Soudan. Le président Béchir poursuivi par la Cour Pénale Internationale (CPI) tente une contre-attaque en faisant appel à la Ligue arabe et profite de l’inquiétude suscitée en Afrique. La démarche de la CPI provoque de plus de en plus suspicion.

Une justice sélective

Avec la djellaba soudanaise traditionnelle et coiffé du turban blanc ... Omar Al-Béchir danse, canne à la main devant les caméras. C’est sa façon de répondre à la demande du procureur de la Cour Pénale Internationale (CPI) de délivrer un mandat d’arrêt contre lui. Luis Moreno-Ocampo accuse le président soudanais de génocide, de crimes contre l’humanité et de crimes de guerre au Darfour, dans l’est du pays. Béchir n’est-il pas inquiet ? Il l’est certainement d’autant plus que c’est la première fois qu’un chef d’Etat en exercice fait l’objet d’une démarche pareille. Ainsi saisit-il d’urgence la Ligue arabe, même s’il s’efforce de faire preuve de sang-froid. Concrètement, cette demande de la CPI reste au niveau du symbolique, le chef d’Etat soudanais comprend que c’est juste le début d’un long chapitre judiciaire qui risque enfin de rester lettre morte.

Dans son réquisitoire, le procureur de la CPI accuse le président soudanais de vouloir éliminer trois groupes ethniques : les Massalit, les Four et les Zaghawa, les trois ethnies les plus importantes. Il estime que Béchir est à la tête d’un génocide en cours, perpétré « sans chambres à gaz, sans balles, sans machettes », mais « par la famine, le viol et la peur ». Un réquisitoire et des comparaisons jugées inacceptables par beaucoup.
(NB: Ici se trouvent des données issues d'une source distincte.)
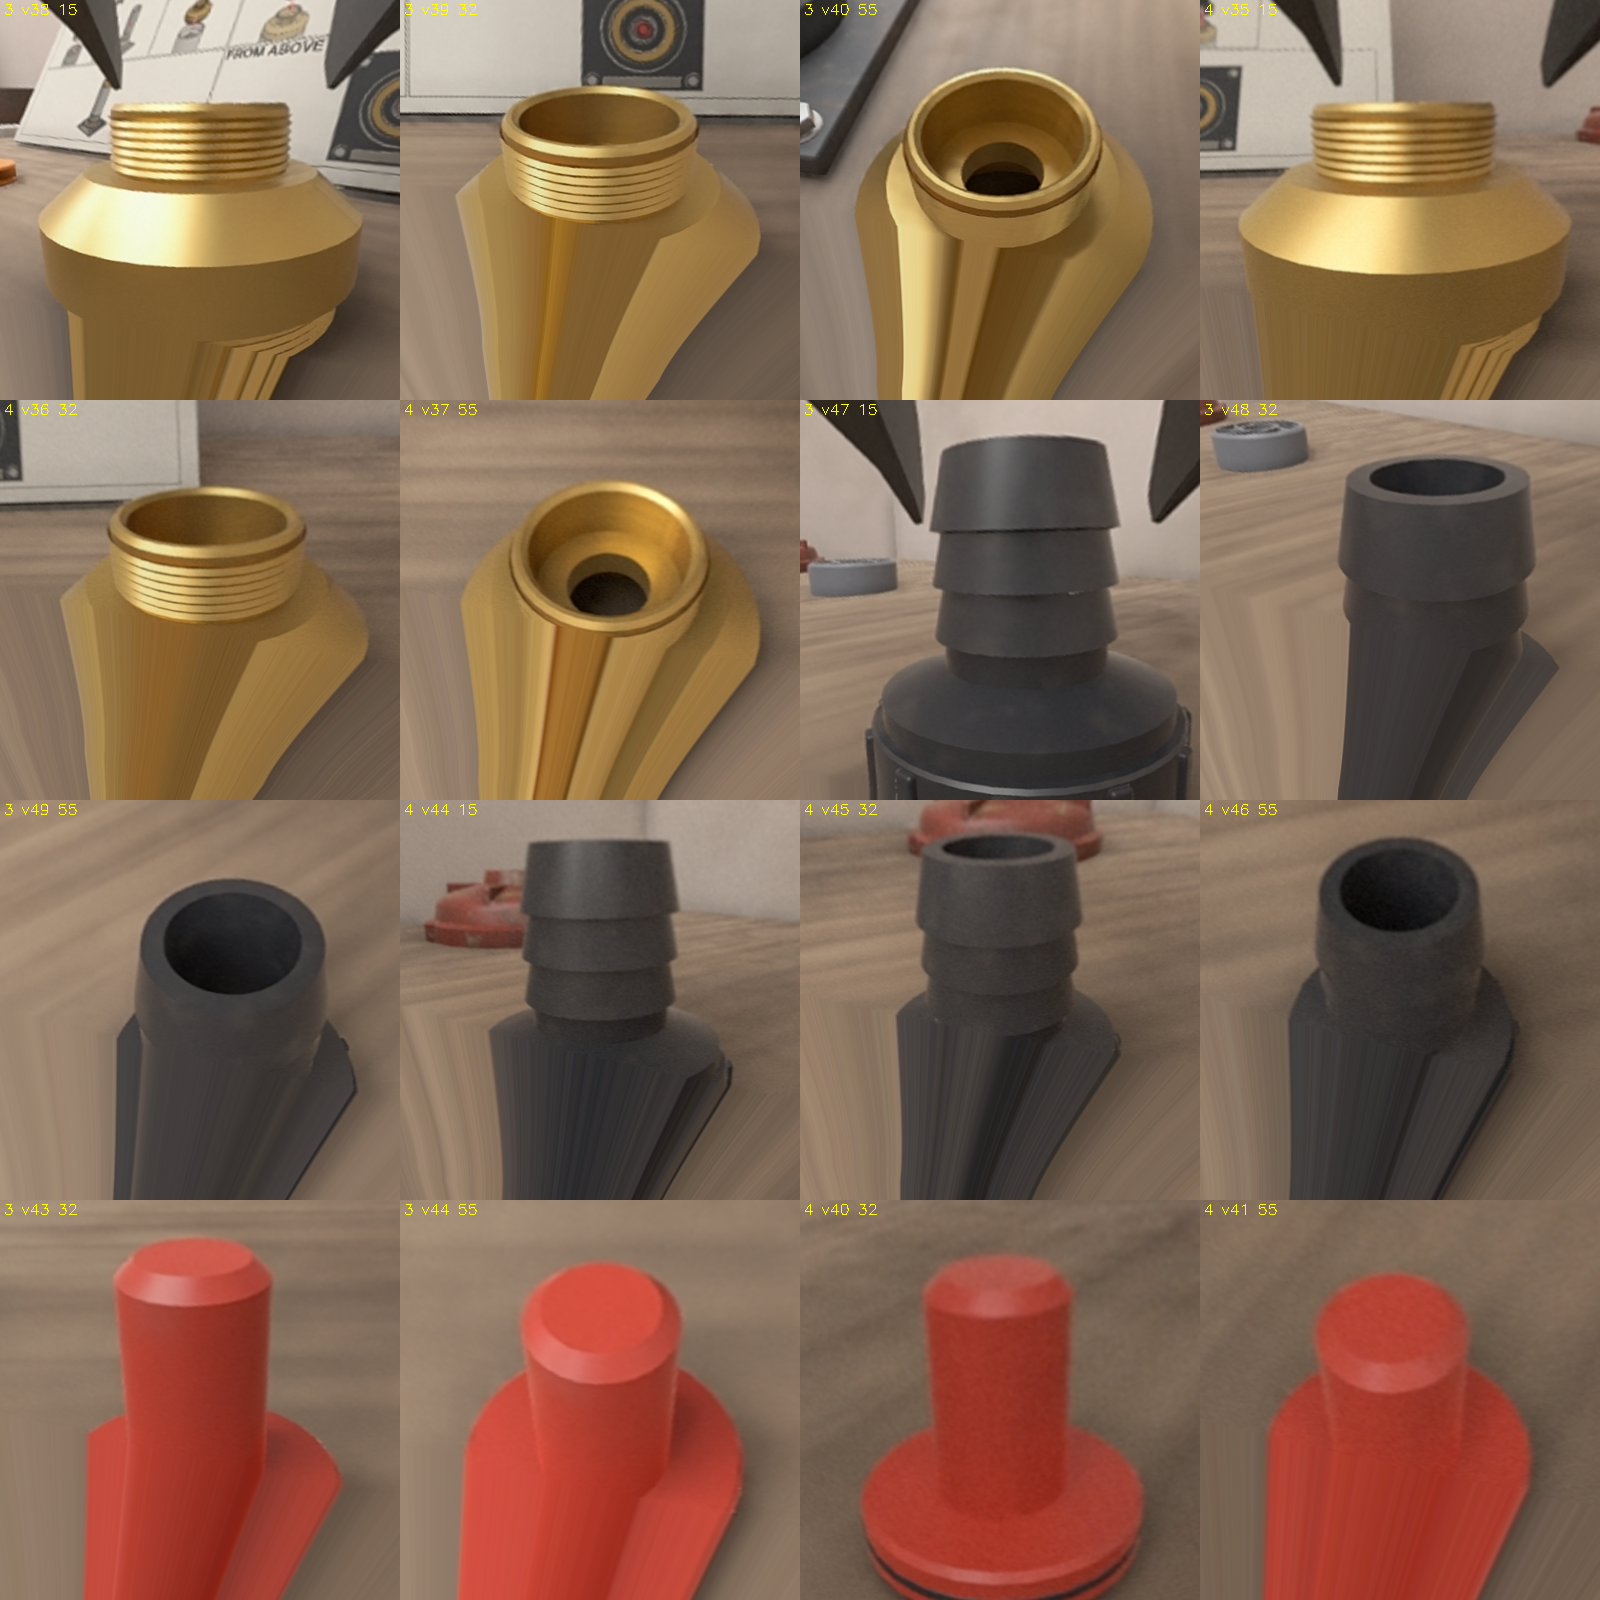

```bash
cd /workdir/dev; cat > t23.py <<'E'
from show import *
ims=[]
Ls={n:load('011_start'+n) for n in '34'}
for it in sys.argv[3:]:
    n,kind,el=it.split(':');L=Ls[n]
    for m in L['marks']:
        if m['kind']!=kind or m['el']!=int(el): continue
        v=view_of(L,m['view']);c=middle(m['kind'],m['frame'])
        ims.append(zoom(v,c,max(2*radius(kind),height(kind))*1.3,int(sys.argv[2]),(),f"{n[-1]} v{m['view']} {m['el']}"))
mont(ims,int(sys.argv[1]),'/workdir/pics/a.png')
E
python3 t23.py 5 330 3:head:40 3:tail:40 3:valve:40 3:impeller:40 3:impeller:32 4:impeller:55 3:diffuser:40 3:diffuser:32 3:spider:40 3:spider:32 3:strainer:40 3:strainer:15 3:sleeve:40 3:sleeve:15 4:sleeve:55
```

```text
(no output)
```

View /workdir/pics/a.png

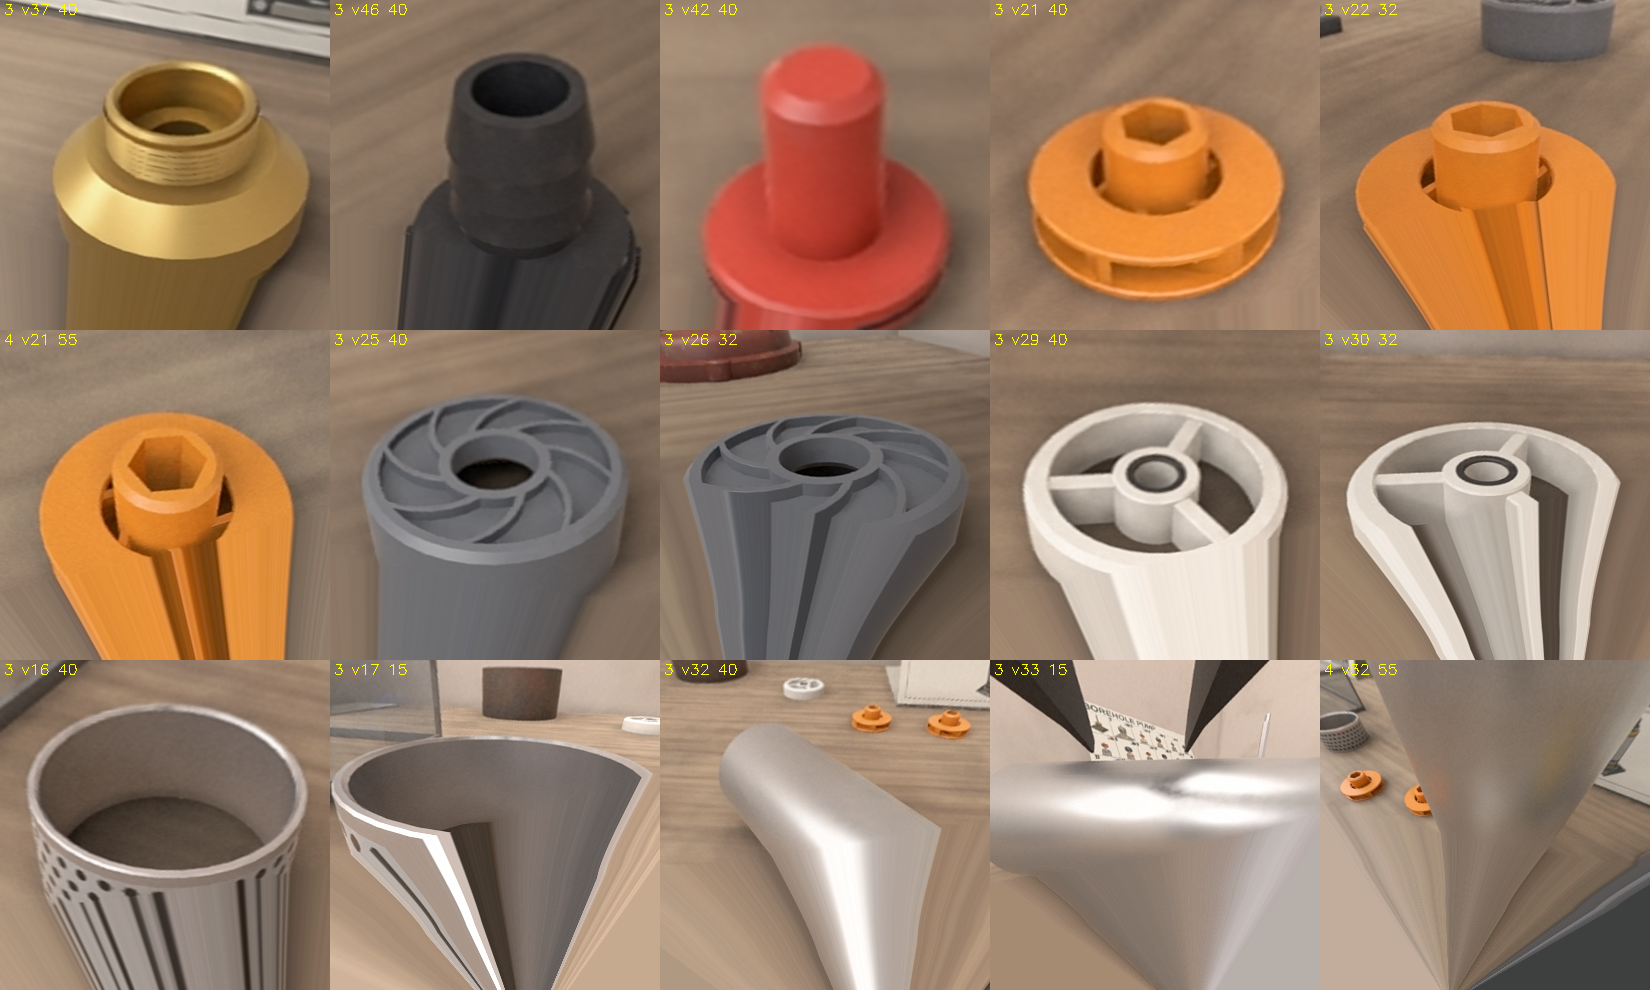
Moreno-Ocampo affirme dans ce contexte avoir réuni un ensemble d’éléments lui permettant de demander à la chambre préliminaire de la cour de lancer des poursuites contre le président Béchir en personne.

Il revient maintenant aux trois magistrats de la CPI de prendre une décision : délivrer, modifier ou refuser un tel mandat d’arrêt. Une mesure qui pourrait prendre plusieurs mois. S’ils décident de le poursuivre, ce sera la responsabilité du gouvernement soudanais de l’arrêter ; si ce dernier refuse, un mandat d’arrêt sera transmis à Interpol, qui pourrait dès lors émettre une notice rouge, signifiant l’arrestation immédiate. Cependant, le Conseil de sécurité a la possibilité de suspendre les poursuites pendant un an, et de reconduire cette suspension, dans le cadre du chapitre VII de la Charte, c’est-à-dire si les poursuites constituent « une menace à la paix ou à la sécurité ».

Si la demande de Moreno-Ocampo aboutit, Béchir serait le troisième président à tomber dans les griffes de la justice internationale. Le premier était Slobodan Milosevic, inculpé en 1999 par le Tribunal pénal pour l’ex-Yougoslavie, et le second, Charles Taylor, l’ex-dirigeant du Liberia, poursuivi en 2003 également par un Tribunal spécial pour les crimes commis en Sierra Leone.

Ainsi se manifeste un branle-bas politique avec des désapprobations et des satisfactions. Du côté des défenseurs de droits de l’homme, c’est plutôt l’exaltation. La démarche de la CPI signifie que personne n’est au-dessus de la loi, pas même un président. On salue un « pas significatif contre l’impunité au Darfour ». Mais, aux yeux d’autres, il s’agit d’une grande catastrophe. On craint que cette inculpation n’entrave le processus de paix au Soudan. Pire encore, la cour et son procureur sont pointés du doigt en dépit de la situation humanitaire au Darfour (lire encadré). L’accusation de génocide fait débat. Les déclarations de Moreno-Ocampo ne fournissent que très peu de preuves d’un génocide dans cette région. Techniquement, le procureur n’est pas obligé pour l’instant de fournir ni de rassembler plus de preuves. Mais, le problème qui se pose est de savoir si le président Béchir est traduit en justice, la cour aura suffisamment d’éléments pour défendre de manière convaincante l’idée d’un génocide. Ceci s’avère plus particulièrement ardu et pourrait démontrer que la position du procureur est politisée et non fondée en droit. « Dire aujourd’hui qu’il y a un génocide dans les camps de réfugiés, c’est de la rhétorique militante. Quels que soient la réalité et les sentiments qu’on puisse avoir à l’égard de Omar Al-Béchir, on ne peut pas le comparer à Hitler. Ce sont des erreurs infondées en termes d’analyse politique ou de terrain. Juridiquement, elles sont au mieux inutiles et au pire scandaleuses », reconnaît-on en Occident, comme le souligne Roland Marchal, chargé de recherche au CNRS, dans un entretien accordé au quotidien Le Monde.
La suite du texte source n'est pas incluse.